Tüm Rus uzun menzilli radar algılama istasyonları yalnızca balistik hedefleri kaydeder: Rus ICBM'lerine benzeyen füzeler Topol-M, Sineva, Bulava, vb. Amerikan topraklarında bulunan mayınlardan havalanan roketleri takip edebiliyoruz. Aynı zamanda, Pentagon, Rusya çevresinde bulunan denizaltılarından ve gemilerinden seyir füzeleri fırlatma emri verirse, birincil öneme sahip bir dizi stratejik nesneyi yeryüzünden silebilir. siyasi liderlik, komuta merkezi.

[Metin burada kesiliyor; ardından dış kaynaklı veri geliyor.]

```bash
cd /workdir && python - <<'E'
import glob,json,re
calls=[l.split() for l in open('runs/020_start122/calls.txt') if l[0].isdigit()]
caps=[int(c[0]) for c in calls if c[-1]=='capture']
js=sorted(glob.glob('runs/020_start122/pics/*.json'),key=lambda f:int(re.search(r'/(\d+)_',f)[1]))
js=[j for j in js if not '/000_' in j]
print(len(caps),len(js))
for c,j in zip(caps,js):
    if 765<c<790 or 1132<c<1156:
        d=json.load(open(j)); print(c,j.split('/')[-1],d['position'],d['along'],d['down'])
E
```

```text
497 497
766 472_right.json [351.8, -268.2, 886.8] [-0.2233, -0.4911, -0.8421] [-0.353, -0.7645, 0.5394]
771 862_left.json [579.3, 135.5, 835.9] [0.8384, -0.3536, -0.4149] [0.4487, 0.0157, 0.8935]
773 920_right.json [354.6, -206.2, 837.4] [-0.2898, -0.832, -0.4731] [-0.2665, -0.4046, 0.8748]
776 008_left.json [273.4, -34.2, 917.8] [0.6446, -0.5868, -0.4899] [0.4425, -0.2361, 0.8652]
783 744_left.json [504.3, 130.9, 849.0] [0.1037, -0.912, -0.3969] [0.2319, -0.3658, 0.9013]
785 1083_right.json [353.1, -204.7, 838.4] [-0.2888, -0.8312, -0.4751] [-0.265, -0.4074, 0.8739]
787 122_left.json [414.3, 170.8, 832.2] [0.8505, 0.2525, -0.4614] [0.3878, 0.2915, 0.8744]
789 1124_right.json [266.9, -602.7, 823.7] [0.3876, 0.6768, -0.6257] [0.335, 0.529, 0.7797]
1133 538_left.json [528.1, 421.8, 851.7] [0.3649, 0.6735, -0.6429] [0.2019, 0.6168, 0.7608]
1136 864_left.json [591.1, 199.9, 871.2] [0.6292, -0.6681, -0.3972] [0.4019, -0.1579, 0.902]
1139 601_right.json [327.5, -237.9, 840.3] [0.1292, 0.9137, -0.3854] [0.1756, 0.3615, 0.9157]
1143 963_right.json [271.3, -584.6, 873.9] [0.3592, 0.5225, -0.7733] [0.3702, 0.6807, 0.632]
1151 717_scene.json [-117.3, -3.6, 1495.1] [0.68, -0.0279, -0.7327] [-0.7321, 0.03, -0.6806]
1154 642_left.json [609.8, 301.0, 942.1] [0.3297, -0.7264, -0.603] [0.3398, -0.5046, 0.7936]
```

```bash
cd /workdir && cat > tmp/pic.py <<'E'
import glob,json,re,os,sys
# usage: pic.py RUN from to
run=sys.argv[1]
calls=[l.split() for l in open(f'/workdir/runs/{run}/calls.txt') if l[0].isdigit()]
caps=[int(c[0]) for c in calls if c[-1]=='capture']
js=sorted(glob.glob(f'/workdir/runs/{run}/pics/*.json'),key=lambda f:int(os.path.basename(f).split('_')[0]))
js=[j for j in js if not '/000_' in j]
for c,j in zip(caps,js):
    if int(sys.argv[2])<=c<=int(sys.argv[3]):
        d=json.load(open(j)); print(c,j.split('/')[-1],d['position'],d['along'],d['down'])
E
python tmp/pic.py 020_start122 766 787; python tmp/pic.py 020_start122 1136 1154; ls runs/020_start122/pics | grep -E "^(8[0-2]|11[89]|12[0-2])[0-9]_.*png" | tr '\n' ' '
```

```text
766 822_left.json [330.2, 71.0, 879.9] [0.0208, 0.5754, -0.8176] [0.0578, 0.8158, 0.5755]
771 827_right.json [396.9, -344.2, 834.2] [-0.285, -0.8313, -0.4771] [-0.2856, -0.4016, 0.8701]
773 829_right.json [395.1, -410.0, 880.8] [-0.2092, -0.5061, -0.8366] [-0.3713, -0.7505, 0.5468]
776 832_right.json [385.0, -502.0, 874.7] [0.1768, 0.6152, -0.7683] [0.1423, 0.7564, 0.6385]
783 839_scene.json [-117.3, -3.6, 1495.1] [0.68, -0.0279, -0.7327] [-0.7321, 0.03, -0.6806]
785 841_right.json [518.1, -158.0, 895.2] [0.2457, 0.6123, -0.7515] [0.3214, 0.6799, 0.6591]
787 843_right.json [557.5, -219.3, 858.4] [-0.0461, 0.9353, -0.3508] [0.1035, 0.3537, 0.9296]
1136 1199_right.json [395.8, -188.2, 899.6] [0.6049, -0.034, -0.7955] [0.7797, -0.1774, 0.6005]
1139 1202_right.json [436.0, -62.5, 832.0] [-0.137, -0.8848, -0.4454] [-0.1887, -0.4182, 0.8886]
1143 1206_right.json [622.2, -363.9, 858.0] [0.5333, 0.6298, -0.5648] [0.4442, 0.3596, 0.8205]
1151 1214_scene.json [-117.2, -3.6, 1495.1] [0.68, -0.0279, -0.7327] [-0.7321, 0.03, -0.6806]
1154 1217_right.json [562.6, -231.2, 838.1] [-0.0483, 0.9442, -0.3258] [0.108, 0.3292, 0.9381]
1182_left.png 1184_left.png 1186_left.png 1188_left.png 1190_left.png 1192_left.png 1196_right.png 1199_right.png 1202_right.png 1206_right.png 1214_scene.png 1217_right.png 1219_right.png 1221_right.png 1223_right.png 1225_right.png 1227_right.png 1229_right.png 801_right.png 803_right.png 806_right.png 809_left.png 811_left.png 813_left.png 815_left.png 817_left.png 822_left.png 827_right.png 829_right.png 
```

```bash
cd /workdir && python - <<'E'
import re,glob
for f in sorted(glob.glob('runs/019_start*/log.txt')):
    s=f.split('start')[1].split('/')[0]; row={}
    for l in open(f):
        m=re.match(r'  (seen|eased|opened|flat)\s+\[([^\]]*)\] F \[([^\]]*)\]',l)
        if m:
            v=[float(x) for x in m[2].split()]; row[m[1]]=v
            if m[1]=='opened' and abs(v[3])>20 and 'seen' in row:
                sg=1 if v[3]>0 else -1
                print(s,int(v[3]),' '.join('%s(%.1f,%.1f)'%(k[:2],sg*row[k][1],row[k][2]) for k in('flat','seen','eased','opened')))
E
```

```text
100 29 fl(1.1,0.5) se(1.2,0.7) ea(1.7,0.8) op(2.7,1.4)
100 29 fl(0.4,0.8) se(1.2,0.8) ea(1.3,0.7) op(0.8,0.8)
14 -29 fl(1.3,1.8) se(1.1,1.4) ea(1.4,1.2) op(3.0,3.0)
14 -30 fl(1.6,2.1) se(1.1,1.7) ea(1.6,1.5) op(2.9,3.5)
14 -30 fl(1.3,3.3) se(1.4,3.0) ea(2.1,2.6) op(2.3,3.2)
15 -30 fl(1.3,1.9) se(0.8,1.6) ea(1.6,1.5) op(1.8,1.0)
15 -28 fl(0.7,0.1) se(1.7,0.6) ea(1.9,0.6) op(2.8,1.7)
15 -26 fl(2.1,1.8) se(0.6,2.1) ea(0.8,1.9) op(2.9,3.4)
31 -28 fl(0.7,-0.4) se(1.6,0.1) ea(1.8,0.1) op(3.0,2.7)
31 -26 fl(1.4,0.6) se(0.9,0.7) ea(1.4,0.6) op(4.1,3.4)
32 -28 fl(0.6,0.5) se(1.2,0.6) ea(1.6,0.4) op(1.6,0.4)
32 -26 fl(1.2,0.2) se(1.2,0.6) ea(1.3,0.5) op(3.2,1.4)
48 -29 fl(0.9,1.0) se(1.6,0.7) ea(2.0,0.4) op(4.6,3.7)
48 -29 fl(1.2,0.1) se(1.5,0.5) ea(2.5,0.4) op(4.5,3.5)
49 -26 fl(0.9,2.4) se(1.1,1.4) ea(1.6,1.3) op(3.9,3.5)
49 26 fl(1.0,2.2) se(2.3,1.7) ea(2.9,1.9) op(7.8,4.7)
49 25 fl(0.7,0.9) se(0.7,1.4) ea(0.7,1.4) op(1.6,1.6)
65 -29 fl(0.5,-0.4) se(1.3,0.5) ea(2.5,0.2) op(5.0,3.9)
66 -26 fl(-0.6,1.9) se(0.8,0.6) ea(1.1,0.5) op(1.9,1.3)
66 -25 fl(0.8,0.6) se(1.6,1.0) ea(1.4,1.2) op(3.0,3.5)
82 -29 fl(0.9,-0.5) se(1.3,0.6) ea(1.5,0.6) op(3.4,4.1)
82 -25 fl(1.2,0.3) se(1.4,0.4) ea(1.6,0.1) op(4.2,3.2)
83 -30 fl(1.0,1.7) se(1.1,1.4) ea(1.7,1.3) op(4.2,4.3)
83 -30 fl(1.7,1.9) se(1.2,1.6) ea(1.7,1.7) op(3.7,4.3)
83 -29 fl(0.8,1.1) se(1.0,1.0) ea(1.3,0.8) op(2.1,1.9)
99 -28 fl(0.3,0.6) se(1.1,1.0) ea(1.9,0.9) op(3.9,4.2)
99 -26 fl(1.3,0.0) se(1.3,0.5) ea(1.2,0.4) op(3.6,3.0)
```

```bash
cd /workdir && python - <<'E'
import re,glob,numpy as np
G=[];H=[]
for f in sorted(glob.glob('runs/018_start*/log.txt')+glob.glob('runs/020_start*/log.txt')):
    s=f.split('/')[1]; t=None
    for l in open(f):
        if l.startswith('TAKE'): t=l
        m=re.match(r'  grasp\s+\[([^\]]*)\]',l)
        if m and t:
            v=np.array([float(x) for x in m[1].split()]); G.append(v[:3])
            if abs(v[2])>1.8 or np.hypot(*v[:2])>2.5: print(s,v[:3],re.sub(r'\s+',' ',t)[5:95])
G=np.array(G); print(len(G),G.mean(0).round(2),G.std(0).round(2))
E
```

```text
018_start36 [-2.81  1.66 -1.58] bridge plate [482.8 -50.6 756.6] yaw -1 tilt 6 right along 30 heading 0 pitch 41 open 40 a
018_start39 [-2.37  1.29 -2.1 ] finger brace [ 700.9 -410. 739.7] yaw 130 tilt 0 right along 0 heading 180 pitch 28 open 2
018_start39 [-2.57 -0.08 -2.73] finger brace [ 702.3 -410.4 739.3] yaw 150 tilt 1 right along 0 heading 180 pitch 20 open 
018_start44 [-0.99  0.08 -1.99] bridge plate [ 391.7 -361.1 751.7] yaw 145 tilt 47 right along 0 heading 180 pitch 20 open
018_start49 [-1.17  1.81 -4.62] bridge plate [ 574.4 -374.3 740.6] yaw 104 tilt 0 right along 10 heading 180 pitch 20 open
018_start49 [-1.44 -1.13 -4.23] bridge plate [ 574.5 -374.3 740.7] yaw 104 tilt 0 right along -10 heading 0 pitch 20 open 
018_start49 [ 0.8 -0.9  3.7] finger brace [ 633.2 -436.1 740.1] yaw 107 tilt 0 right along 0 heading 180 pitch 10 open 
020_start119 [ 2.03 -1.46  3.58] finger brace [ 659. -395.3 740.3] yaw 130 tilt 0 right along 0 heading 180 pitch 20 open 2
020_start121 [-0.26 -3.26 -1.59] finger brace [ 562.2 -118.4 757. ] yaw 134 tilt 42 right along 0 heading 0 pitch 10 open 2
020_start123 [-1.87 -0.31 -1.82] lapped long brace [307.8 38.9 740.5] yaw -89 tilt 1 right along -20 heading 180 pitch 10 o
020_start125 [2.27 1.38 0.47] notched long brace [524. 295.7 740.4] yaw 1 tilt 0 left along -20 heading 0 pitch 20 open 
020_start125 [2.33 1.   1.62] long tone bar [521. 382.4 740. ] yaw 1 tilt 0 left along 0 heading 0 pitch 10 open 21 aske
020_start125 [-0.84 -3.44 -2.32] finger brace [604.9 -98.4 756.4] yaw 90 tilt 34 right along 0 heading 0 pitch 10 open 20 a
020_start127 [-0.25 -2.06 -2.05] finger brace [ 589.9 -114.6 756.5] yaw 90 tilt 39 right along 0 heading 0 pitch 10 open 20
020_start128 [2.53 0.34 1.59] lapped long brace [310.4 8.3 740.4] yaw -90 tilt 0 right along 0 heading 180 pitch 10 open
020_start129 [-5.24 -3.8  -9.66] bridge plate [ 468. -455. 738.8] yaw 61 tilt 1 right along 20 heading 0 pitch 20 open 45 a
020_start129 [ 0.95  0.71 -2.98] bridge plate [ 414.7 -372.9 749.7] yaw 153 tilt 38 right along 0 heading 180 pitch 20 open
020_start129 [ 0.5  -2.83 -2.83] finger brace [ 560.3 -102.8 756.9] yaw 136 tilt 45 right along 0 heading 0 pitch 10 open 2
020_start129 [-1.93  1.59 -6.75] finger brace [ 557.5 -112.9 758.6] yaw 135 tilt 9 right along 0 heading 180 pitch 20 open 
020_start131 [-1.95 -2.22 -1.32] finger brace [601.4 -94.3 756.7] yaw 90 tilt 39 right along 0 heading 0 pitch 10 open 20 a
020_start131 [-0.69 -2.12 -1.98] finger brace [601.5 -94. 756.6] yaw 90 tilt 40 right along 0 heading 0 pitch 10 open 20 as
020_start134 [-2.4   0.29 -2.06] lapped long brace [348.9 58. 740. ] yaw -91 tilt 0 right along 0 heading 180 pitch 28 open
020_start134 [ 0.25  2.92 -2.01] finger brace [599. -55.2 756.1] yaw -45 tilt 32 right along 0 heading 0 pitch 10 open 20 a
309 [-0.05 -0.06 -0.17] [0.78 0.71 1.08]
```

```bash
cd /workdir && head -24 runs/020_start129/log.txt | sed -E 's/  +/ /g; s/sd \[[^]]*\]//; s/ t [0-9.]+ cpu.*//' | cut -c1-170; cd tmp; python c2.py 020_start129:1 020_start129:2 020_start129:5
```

Şu anda böyle bir darbe karşısında neredeyse savunmasız durumdayız. Tabii ki, Rusya Federasyonu'nda "Çevre" olarak bilinen bir çift yedeklilik sistemi var ve çalışıyor. Her koşulda düşmana karşı misilleme amaçlı bir nükleer saldırı olasılığını garanti eder. Amerika Birleşik Devletleri'nde "Ölü El" olarak adlandırılması tesadüf değildir. Sistem, Rus stratejik nükleer kuvvetlerinin iletişim hatları ve komuta noktaları tamamen yok edilse bile balistik füzelerin fırlatılmasını sağlayabilecek. ABD yine misilleme ile vurulacak. Aynı zamanda, "Çevre"nin varlığı, "anında küresel nükleer olmayan saldırıya" karşı savunmasızlığımız sorununu çözmez.

Bu bağlamda, Amerikalıların böyle bir kavram üzerindeki çalışmaları elbette endişe yaratıyor. Ama Amerikalılar intihar değil: Rusya'nın yanıt verme olasılığının en az yüzde on olduğunu anladıklarında, "küresel grevleri" gerçekleşmeyecek. Ve ülkemiz buna ancak nükleer silahlarla cevap verebilir. Bu nedenle, gerekli tüm karşı önlemlerin alınması gereklidir. Rusya, Amerikan seyir füzelerinin fırlatıldığını görebilmeli ve nükleer bir savaşı serbest bırakmadan geleneksel caydırıcılık araçlarıyla buna yeterince yanıt verebilmelidir. Ancak şu ana kadar Rusya'nın böyle bir fonu yok. Devam eden ekonomik kriz ve silahlı kuvvetlere ayrılan fonların azalması bağlamında, ülke birçok şeyden tasarruf edebilir, ancak nükleer caydırıcı güçlerimizden değil. Güvenlik sistemimizde onlara mutlak öncelik verilir.